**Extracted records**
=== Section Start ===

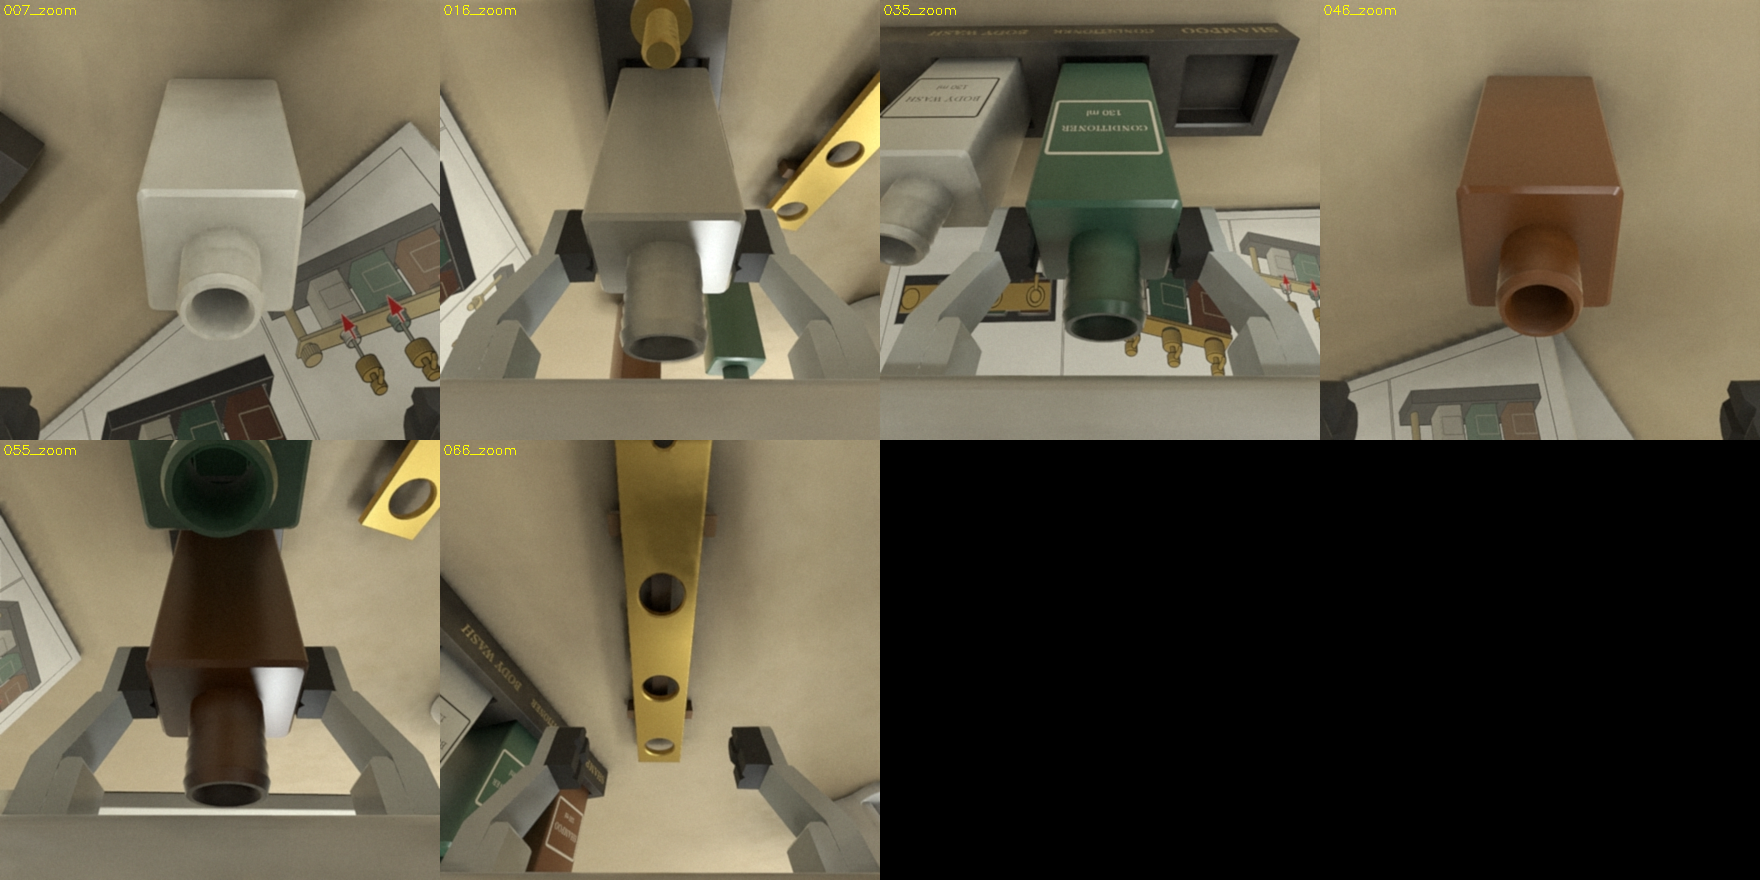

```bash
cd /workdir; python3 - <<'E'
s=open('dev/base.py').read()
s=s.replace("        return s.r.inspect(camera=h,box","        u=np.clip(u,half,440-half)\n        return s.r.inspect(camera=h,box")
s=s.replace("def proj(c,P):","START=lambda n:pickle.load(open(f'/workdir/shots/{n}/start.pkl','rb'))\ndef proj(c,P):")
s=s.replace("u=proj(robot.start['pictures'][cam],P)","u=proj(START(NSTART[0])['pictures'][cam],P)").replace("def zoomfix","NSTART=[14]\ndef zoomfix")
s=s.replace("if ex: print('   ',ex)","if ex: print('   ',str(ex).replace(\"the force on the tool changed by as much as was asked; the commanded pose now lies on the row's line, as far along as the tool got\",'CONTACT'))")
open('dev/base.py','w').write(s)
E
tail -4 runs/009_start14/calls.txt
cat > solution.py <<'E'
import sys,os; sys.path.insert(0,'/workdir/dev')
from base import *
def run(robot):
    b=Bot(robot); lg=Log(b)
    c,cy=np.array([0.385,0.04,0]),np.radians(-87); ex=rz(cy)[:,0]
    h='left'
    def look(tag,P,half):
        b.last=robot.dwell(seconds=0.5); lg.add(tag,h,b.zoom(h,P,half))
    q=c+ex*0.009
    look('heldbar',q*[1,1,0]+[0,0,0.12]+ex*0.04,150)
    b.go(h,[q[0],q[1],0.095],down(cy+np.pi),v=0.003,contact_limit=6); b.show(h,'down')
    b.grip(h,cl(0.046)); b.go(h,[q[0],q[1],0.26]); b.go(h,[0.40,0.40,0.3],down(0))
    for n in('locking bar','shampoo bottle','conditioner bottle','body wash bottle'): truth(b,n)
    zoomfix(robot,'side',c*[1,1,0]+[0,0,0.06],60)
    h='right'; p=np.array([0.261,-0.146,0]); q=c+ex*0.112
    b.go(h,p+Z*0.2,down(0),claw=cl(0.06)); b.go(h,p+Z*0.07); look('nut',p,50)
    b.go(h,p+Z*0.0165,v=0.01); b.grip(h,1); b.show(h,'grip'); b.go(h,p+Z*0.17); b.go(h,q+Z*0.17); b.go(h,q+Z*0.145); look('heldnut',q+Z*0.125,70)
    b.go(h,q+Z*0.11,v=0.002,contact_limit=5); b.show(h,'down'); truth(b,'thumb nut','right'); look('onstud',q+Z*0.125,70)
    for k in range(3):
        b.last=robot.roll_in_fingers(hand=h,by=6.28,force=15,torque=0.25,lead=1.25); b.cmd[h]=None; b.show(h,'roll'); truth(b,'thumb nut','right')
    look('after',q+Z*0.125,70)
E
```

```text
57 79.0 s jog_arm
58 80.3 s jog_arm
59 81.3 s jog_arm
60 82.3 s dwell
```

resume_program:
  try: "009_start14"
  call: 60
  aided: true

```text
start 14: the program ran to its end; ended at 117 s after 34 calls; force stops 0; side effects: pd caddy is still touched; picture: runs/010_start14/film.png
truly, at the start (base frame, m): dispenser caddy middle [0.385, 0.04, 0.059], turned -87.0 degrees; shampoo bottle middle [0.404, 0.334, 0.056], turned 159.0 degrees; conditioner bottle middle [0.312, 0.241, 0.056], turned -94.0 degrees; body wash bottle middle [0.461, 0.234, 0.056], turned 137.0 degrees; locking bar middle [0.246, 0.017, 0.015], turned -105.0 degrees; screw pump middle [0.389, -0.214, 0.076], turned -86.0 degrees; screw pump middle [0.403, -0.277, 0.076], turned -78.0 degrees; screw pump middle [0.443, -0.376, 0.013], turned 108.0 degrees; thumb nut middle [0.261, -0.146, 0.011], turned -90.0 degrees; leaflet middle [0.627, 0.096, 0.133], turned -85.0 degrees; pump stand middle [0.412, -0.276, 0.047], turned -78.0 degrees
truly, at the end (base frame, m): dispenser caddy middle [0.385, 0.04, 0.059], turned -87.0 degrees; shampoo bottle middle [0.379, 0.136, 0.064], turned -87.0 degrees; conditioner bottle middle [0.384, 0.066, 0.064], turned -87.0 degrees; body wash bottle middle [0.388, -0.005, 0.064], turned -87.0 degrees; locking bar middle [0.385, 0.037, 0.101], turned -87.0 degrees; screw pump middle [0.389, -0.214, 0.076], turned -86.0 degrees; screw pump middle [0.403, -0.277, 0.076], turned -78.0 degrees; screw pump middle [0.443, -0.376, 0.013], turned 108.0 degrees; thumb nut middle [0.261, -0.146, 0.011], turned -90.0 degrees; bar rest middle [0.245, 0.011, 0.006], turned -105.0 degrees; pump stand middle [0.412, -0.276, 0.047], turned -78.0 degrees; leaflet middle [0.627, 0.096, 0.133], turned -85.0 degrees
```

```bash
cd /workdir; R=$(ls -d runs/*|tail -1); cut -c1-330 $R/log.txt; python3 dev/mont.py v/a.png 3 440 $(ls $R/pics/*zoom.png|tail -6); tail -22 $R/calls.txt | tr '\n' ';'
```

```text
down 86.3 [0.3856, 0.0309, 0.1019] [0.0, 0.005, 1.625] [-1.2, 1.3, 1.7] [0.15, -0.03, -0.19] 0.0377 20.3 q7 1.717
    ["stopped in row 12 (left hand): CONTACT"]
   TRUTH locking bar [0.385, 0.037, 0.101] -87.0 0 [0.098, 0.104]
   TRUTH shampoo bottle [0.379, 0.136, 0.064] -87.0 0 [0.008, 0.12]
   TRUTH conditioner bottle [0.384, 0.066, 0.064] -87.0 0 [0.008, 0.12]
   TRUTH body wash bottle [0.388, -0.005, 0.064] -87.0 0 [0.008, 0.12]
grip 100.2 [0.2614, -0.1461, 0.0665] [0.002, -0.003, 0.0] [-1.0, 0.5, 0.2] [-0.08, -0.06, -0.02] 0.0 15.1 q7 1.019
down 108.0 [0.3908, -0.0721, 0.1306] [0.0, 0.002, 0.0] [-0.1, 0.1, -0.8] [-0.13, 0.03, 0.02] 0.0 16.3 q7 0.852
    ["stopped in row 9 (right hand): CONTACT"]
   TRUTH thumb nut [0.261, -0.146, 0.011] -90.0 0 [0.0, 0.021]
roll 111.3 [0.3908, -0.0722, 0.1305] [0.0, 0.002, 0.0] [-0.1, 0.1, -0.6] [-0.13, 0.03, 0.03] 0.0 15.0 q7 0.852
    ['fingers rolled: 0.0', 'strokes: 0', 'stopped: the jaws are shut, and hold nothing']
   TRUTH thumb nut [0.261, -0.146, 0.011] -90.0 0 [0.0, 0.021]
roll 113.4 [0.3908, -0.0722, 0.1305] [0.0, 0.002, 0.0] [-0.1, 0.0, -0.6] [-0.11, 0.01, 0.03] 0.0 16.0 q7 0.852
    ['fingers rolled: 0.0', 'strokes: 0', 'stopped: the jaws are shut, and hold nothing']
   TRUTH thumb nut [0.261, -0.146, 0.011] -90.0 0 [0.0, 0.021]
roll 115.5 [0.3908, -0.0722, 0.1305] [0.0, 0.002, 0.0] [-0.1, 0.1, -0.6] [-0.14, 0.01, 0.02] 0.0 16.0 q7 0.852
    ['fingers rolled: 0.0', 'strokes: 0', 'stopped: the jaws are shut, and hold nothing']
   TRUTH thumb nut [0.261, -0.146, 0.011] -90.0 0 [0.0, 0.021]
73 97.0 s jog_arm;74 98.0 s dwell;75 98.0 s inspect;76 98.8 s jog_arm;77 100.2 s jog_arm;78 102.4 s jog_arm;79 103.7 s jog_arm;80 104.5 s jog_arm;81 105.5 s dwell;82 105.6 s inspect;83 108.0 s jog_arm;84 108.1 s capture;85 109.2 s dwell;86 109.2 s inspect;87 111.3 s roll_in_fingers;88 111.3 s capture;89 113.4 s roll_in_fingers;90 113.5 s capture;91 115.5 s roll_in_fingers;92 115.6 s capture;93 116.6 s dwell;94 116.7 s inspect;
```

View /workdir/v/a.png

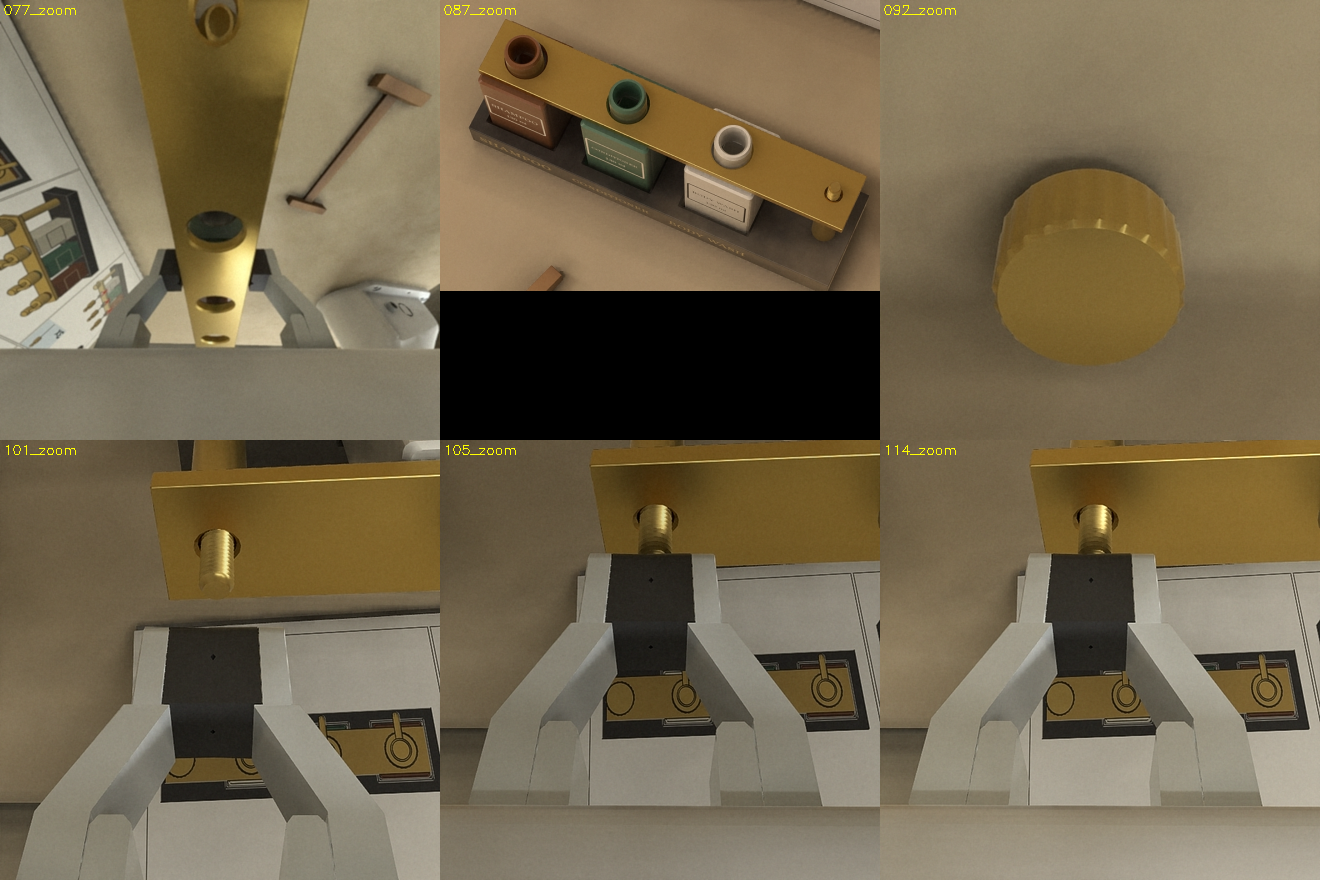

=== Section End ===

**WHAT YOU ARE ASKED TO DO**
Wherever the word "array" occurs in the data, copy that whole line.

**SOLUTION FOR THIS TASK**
    c,cy=np.array([0.385,0.04,0]),np.radians(-87); ex=rz(cy)[:,0]
    h='right'; p=np.array([0.261,-0.146,0]); q=c+ex*0.112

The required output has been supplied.